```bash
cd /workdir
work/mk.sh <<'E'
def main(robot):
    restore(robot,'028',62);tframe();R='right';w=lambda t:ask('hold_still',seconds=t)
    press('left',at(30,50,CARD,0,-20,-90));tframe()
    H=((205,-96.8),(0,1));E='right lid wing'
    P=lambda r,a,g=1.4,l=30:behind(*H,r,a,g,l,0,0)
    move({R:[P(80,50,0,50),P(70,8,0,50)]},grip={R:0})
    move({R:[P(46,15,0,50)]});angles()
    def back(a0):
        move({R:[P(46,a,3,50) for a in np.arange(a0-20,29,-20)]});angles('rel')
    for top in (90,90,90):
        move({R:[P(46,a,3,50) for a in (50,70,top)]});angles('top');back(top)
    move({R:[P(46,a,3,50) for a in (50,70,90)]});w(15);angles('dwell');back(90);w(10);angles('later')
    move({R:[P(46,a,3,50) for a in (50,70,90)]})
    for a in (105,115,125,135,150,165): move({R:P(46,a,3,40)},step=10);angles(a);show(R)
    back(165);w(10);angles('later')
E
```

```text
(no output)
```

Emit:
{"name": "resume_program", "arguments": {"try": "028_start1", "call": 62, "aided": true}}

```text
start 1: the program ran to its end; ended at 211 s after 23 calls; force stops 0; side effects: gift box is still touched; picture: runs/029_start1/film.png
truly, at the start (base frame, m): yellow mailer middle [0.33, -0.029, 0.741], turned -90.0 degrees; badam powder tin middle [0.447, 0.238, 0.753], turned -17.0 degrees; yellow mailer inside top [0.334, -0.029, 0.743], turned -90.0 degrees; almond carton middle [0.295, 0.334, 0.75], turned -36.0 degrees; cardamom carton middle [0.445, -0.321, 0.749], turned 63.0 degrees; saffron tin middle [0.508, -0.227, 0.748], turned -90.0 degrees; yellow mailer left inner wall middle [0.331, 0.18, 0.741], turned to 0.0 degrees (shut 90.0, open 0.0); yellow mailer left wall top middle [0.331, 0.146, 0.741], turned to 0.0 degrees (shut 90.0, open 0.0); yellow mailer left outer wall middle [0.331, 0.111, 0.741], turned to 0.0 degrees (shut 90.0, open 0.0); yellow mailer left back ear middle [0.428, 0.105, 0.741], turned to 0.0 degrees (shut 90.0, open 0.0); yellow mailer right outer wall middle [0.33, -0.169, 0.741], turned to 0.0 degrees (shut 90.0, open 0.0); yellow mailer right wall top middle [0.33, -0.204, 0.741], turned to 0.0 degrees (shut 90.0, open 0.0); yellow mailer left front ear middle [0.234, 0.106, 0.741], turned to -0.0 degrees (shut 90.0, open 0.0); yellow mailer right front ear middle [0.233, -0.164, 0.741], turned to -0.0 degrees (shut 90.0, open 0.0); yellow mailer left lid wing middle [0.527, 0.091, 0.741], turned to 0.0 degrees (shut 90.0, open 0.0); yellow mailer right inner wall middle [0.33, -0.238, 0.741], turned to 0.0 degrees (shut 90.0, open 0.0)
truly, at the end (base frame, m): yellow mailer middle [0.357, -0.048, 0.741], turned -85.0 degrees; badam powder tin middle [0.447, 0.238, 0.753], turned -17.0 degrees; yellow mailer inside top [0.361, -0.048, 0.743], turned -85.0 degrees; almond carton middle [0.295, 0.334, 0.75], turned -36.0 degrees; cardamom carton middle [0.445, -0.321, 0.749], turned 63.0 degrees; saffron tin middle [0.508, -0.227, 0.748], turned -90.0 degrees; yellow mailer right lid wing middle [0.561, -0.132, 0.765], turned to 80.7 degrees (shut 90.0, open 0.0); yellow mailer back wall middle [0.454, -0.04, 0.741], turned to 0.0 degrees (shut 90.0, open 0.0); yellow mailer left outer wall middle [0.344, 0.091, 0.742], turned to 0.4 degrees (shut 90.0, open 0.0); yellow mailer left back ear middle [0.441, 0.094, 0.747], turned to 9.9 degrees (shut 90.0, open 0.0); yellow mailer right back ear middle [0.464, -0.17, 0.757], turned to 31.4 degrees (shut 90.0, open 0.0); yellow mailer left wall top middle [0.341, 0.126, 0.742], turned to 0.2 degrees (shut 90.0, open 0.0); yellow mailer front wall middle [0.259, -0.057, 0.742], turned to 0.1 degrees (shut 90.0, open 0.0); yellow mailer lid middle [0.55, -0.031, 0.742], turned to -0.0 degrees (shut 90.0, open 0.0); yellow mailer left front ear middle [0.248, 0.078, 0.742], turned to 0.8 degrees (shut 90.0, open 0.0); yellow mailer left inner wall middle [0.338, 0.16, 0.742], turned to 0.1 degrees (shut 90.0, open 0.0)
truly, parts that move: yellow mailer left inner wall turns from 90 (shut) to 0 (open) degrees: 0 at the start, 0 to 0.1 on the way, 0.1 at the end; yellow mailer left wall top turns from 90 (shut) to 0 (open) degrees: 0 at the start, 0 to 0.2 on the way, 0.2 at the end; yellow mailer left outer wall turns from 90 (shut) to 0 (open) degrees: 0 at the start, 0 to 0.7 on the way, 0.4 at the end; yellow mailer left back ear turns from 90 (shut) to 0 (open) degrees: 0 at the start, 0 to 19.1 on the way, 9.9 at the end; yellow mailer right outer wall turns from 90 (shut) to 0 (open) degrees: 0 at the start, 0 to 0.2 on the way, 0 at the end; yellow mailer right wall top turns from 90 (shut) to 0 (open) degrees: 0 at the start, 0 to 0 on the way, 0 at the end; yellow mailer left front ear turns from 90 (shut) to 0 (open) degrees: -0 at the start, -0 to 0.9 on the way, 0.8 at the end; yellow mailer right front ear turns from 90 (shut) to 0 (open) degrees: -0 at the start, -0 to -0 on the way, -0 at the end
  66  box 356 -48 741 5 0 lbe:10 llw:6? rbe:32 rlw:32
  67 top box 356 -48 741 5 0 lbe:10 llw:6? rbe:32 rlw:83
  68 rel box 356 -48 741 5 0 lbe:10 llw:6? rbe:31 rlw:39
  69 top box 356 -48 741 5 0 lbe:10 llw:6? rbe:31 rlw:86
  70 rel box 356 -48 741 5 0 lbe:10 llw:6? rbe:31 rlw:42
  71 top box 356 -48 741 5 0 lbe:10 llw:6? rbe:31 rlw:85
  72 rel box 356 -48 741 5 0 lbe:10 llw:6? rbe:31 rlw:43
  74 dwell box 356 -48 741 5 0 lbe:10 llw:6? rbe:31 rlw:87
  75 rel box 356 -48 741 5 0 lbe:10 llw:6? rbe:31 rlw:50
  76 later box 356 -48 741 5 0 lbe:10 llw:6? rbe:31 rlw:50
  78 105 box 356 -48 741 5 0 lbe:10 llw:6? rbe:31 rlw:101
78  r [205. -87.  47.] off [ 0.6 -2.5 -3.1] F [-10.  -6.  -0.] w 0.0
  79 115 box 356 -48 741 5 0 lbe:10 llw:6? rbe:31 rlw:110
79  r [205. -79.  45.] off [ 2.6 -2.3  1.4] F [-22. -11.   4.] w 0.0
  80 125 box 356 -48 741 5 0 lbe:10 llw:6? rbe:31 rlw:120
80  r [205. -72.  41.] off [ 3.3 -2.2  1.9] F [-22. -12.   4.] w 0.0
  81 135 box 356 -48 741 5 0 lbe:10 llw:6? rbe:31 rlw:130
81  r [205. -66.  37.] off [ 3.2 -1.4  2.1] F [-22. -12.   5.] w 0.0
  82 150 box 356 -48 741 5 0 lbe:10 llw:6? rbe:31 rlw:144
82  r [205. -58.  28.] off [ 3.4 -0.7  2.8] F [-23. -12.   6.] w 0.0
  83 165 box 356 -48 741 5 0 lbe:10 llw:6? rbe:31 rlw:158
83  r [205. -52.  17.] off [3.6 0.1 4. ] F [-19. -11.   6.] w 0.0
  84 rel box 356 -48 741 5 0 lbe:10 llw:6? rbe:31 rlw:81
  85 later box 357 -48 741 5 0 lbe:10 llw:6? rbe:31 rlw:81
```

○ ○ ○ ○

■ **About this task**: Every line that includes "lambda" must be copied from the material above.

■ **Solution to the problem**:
    restore(robot,'028',62);tframe();R='right';w=lambda t:ask('hold_still',seconds=t)
    P=lambda r,a,g=1.4,l=30:behind(*H,r,a,g,l,0,0)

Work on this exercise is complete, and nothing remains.